Pendekatan Hammett dalam menciptakan solo gitar juga berevolusi, terutama sejak Black Album. Solo ikonik seperti di "Enter Sandman" tercipta begitu cepat, seolah solo itu menulis dirinya sendiri. Namun, untuk lagu seperti "The Unforgiven" yang strukturnya unik (verse heavy, chorus ringan), ia harus mengandalkan spontanitas. Pengalaman ini mengajarkannya bahwa ide terbaik seringkali datang saat ia tidak terlalu banyak berpikir atau menganalisis, cukup membiarkan muse dan semesta mengirimkan nada-nada itu padanya. Ia menolak ‘bekerja keras' seperti mengerjakan aljabar dalam musik.

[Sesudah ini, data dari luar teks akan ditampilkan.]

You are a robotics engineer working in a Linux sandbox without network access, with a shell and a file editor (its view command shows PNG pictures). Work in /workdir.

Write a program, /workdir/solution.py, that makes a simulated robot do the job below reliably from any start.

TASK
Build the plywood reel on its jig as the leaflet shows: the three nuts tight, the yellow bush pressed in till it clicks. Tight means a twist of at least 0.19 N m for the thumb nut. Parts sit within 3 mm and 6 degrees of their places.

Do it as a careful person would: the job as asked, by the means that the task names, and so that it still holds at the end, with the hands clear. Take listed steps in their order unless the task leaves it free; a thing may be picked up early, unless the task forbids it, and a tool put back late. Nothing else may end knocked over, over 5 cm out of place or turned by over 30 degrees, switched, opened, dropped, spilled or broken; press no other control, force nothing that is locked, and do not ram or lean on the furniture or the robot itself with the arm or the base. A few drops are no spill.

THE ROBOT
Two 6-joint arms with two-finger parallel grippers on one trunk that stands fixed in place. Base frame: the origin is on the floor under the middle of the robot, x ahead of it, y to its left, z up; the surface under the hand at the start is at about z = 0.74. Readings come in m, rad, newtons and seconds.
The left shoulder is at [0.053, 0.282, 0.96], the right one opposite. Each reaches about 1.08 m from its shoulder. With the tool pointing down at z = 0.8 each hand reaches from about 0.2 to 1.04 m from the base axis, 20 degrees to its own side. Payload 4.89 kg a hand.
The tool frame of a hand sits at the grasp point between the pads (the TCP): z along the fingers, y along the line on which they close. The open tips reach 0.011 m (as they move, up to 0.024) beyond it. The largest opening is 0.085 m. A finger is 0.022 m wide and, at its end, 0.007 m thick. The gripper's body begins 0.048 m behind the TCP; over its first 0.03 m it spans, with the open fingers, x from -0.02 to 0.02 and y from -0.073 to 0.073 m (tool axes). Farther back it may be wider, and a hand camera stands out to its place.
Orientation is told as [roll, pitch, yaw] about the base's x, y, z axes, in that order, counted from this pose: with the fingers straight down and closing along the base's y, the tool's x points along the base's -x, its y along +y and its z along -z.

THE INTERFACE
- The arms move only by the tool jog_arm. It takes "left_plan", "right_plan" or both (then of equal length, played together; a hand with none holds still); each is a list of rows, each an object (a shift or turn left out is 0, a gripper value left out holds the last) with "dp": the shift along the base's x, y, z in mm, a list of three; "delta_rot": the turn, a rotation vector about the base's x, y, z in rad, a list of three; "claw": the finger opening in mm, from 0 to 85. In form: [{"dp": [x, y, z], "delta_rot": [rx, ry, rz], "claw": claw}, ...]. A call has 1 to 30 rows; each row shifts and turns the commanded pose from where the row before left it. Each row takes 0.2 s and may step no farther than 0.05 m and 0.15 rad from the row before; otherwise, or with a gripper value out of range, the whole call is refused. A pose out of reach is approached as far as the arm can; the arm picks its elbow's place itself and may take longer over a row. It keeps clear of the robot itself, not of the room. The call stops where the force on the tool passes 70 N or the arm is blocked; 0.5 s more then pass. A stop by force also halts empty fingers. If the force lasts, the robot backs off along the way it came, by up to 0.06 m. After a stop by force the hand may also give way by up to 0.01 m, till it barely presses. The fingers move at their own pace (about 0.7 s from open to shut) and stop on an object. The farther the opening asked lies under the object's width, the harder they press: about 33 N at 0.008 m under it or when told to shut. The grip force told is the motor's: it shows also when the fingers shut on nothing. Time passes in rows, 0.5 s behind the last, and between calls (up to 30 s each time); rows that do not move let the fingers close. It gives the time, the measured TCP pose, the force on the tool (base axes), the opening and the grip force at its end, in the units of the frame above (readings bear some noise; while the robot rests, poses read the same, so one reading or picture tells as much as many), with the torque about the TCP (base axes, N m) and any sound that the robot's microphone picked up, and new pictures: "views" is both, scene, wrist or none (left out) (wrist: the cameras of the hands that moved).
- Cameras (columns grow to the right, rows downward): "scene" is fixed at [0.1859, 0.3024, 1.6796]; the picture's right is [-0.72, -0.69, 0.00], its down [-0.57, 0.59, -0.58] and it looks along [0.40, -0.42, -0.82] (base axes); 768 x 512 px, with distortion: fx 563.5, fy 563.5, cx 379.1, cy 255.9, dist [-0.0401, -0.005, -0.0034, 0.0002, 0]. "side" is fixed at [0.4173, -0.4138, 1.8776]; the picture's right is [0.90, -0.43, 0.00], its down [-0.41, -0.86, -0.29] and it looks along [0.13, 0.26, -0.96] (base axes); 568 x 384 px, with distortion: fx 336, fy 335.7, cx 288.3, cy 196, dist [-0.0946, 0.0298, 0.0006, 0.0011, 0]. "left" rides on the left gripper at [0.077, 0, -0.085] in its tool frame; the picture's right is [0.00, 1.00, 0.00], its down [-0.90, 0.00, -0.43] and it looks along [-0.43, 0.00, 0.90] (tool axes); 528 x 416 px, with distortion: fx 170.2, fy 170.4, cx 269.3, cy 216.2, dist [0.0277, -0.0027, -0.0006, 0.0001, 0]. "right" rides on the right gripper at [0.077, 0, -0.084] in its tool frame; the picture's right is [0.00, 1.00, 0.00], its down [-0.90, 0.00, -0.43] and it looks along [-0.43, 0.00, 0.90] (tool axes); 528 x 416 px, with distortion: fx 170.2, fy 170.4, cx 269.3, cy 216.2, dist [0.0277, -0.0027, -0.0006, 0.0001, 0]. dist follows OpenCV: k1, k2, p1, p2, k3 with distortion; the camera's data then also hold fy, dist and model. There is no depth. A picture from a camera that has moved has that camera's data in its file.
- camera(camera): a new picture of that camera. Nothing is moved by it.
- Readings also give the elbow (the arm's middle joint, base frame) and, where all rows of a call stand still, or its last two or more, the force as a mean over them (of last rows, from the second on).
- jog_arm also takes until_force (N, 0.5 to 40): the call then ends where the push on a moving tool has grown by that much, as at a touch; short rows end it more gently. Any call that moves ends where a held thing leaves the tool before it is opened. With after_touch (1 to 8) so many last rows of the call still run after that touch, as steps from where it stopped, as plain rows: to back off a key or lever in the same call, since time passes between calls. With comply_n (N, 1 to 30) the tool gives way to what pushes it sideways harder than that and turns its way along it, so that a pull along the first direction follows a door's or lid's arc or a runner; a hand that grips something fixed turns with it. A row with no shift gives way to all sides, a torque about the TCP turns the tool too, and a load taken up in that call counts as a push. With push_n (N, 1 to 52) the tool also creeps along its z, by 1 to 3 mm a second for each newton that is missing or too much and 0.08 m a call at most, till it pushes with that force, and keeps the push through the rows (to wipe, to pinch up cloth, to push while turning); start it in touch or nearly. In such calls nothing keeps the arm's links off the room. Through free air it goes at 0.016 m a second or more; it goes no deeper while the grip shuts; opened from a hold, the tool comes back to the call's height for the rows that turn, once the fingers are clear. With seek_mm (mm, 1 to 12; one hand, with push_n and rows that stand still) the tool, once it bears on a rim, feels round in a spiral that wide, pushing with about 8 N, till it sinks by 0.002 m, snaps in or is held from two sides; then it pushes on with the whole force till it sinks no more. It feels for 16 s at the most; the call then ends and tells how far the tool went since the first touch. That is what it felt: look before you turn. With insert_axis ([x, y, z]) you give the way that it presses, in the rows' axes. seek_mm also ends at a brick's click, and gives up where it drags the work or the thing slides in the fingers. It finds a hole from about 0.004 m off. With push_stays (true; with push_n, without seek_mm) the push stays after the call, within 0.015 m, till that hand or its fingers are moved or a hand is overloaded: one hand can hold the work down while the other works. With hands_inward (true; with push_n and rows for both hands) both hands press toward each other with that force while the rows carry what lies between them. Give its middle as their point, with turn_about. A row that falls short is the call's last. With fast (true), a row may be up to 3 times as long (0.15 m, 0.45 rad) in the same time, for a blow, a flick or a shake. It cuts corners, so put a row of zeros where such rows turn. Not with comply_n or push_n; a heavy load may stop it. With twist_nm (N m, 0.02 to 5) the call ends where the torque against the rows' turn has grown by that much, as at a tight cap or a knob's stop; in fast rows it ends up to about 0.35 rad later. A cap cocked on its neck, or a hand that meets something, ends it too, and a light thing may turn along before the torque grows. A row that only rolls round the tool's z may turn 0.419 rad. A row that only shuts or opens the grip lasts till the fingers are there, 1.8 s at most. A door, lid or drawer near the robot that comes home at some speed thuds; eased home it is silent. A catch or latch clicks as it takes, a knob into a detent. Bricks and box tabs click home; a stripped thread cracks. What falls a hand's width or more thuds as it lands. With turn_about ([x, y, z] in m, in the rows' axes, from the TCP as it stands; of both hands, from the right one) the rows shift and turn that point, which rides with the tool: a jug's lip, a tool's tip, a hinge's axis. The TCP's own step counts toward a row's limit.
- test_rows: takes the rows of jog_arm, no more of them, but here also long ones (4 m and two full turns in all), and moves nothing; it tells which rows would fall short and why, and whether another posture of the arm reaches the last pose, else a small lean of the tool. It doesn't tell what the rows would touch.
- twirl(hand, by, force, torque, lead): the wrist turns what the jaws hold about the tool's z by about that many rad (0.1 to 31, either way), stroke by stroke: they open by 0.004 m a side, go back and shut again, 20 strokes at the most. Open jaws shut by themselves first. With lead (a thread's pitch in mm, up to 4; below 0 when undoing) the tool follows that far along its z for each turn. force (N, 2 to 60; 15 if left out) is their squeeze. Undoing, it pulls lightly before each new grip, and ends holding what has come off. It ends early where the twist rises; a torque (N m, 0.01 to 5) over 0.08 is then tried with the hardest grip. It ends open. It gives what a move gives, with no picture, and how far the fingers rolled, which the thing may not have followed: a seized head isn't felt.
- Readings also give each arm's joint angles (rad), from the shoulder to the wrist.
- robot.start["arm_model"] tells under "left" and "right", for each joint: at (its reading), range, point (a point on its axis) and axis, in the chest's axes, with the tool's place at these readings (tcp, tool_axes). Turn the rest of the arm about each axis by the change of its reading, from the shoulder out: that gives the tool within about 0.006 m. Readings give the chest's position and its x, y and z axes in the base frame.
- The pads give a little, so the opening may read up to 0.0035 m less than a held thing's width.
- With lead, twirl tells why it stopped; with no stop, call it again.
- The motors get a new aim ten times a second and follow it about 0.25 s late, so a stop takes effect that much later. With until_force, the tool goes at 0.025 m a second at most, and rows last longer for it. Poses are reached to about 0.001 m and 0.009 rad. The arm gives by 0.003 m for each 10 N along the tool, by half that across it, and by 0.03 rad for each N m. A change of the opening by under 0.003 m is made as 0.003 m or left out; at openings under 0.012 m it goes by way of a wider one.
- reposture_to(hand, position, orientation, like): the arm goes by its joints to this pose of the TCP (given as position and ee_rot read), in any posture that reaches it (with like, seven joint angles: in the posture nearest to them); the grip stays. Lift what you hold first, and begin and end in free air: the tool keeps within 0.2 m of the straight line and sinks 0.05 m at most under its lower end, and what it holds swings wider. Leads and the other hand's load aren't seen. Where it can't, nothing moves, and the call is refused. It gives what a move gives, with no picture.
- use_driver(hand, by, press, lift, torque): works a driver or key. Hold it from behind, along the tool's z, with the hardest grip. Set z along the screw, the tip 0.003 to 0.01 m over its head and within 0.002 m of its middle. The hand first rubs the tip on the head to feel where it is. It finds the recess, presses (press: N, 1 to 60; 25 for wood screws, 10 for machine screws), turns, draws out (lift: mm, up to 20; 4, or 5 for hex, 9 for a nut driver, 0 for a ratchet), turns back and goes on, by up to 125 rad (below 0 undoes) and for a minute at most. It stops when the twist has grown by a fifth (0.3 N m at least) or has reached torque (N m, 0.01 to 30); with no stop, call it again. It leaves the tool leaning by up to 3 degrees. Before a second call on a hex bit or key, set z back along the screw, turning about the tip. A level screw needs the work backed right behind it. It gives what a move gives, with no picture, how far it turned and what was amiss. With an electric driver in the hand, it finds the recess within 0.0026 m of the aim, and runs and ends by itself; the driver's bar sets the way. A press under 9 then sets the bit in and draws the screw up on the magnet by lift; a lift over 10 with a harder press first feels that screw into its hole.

Menariknya, Kirk Hammett mengaku banyak mendengarkan band-band grunge awal seperti Soundgarden saat menulis riff "Enter Sandman". Keterbukaan pada sound Seattle ini menjelaskan mengapa Black Album (1991) bisa begitu pas dirilis bersamaan dengan ledakan grunge. Hammett adalah penggemar berat era grunge, menyukai Nirvana, Soundgarden, Alice in Chains, dan Mudhoney. Ia bahkan punya kenangan personal dengan Kurt Cobain, yang ternyata adalah fans Metallica dan pernah bertanya apakah mereka akan memainkan "Whiplash" di sebuah konser.

Popularitas gitar dan solo gitar memang mengalami pasang surut. Hammett ingat masa-masa ketika heavy metal dianggap ‘mati' di akhir 70-an, padahal saat itu sedang mekar-mekarnya di Eropa dan Inggris. Kemudian datang era synth-pop yang mendominasi radio. Kini, siklus serupa terjadi dengan dominasi samples dan produksi digital. Namun, Hammett yakin gitar akan selalu kembali, karena pada akhirnya orang akan merindukan suara organiknya lagi. Argumennya tentang solo gitar di dokumenter Some Kind of Monster tetap relevan: menghapus solo justru akan membuat musik terdengar ketinggalan zaman.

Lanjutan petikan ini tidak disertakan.